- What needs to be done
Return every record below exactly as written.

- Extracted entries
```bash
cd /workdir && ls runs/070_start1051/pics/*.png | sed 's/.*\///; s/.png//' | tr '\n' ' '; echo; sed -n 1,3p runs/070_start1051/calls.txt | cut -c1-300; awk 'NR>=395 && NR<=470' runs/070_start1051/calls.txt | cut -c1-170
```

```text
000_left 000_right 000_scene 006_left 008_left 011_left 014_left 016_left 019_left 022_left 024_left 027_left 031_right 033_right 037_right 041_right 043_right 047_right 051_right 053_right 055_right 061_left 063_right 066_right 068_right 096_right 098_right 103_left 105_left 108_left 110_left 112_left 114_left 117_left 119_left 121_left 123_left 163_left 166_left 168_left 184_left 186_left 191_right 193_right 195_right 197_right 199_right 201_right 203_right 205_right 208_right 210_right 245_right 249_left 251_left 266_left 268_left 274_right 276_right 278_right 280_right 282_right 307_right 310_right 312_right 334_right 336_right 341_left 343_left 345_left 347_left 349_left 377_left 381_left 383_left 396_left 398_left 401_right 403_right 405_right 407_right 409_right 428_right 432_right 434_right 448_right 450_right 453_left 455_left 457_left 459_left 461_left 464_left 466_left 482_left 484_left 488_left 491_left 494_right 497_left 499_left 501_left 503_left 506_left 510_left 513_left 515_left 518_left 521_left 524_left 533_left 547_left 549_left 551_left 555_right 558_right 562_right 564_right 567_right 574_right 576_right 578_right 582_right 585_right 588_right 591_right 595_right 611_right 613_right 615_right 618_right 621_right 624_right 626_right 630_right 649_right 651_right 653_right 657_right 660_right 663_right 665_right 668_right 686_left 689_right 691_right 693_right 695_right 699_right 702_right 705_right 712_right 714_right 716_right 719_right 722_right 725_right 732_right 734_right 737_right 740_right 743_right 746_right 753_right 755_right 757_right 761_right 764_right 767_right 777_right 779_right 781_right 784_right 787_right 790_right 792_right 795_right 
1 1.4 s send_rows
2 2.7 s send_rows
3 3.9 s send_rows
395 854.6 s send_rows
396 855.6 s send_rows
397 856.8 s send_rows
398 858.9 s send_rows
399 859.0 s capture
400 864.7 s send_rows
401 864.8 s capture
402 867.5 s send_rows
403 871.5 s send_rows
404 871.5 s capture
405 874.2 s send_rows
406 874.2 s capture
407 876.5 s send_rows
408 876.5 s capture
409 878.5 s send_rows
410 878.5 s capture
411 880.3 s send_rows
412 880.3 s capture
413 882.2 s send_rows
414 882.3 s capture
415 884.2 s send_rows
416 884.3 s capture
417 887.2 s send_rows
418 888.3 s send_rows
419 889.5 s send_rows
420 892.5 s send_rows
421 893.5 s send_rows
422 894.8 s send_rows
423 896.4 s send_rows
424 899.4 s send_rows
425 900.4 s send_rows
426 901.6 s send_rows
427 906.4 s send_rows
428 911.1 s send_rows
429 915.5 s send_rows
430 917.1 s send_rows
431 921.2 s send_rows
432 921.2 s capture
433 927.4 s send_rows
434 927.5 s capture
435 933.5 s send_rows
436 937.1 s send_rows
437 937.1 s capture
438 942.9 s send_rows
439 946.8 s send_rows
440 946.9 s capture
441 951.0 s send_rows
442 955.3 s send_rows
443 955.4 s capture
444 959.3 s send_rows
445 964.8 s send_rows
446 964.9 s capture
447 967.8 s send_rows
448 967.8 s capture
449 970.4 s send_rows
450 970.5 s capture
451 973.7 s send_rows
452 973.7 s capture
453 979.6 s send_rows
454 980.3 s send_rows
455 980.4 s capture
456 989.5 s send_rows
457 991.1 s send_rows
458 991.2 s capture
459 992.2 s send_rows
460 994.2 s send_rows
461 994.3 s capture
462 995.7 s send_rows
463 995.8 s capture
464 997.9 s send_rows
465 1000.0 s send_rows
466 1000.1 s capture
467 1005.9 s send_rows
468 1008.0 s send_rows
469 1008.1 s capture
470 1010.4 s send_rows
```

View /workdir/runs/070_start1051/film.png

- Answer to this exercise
```bash
cd /workdir && ls runs/070_start1051/pics/*.png | sed 's/.*\///; s/.png//' | tr '\n' ' '; echo; sed -n 1,3p runs/070_start1051/calls.txt | cut -c1-300; awk 'NR>=395 && NR<=470' runs/070_start1051/calls.txt | cut -c1-170
```

```text
000_left 000_right 000_scene 006_left 008_left 011_left 014_left 016_left 019_left 022_left 024_left 027_left 031_right 033_right 037_right 041_right 043_right 047_right 051_right 053_right 055_right 061_left 063_right 066_right 068_right 096_right 098_right 103_left 105_left 108_left 110_left 112_left 114_left 117_left 119_left 121_left 123_left 163_left 166_left 168_left 184_left 186_left 191_right 193_right 195_right 197_right 199_right 201_right 203_right 205_right 208_right 210_right 245_right 249_left 251_left 266_left 268_left 274_right 276_right 278_right 280_right 282_right 307_right 310_right 312_right 334_right 336_right 341_left 343_left 345_left 347_left 349_left 377_left 381_left 383_left 396_left 398_left 401_right 403_right 405_right 407_right 409_right 428_right 432_right 434_right 448_right 450_right 453_left 455_left 457_left 459_left 461_left 464_left 466_left 482_left 484_left 488_left 491_left 494_right 497_left 499_left 501_left 503_left 506_left 510_left 513_left 515_left 518_left 521_left 524_left 533_left 547_left 549_left 551_left 555_right 558_right 562_right 564_right 567_right 574_right 576_right 578_right 582_right 585_right 588_right 591_right 595_right 611_right 613_right 615_right 618_right 621_right 624_right 626_right 630_right 649_right 651_right 653_right 657_right 660_right 663_right 665_right 668_right 686_left 689_right 691_right 693_right 695_right 699_right 702_right 705_right 712_right 714_right 716_right 719_right 722_right 725_right 732_right 734_right 737_right 740_right 743_right 746_right 753_right 755_right 757_right 761_right 764_right 767_right 777_right 779_right 781_right 784_right 787_right 790_right 792_right 795_right 
1 1.4 s send_rows
2 2.7 s send_rows
3 3.9 s send_rows
395 854.6 s send_rows
396 855.6 s send_rows
397 856.8 s send_rows
398 858.9 s send_rows
399 859.0 s capture
400 864.7 s send_rows
401 864.8 s capture
402 867.5 s send_rows
403 871.5 s send_rows
404 871.5 s capture
405 874.2 s send_rows
406 874.2 s capture
407 876.5 s send_rows
408 876.5 s capture
409 878.5 s send_rows
410 878.5 s capture
411 880.3 s send_rows
412 880.3 s capture
413 882.2 s send_rows
414 882.3 s capture
415 884.2 s send_rows
416 884.3 s capture
417 887.2 s send_rows
418 888.3 s send_rows
419 889.5 s send_rows
420 892.5 s send_rows
421 893.5 s send_rows
422 894.8 s send_rows
423 896.4 s send_rows
424 899.4 s send_rows
425 900.4 s send_rows
426 901.6 s send_rows
427 906.4 s send_rows
428 911.1 s send_rows
429 915.5 s send_rows
430 917.1 s send_rows
431 921.2 s send_rows
432 921.2 s capture
433 927.4 s send_rows
434 927.5 s capture
435 933.5 s send_rows
436 937.1 s send_rows
437 937.1 s capture
438 942.9 s send_rows
439 946.8 s send_rows
440 946.9 s capture
441 951.0 s send_rows
442 955.3 s send_rows
443 955.4 s capture
444 959.3 s send_rows
445 964.8 s send_rows
446 964.9 s capture
447 967.8 s send_rows
448 967.8 s capture
449 970.4 s send_rows
450 970.5 s capture
451 973.7 s send_rows
452 973.7 s capture
453 979.6 s send_rows
454 980.3 s send_rows
455 980.4 s capture
456 989.5 s send_rows
457 991.1 s send_rows
458 991.2 s capture
459 992.2 s send_rows
460 994.2 s send_rows
461 994.3 s capture
462 995.7 s send_rows
463 995.8 s capture
464 997.9 s send_rows
465 1000.0 s send_rows
466 1000.1 s capture
467 1005.9 s send_rows
468 1008.0 s send_rows
469 1008.1 s capture
470 1010.4 s send_rows
```

View /workdir/runs/070_start1051/film.png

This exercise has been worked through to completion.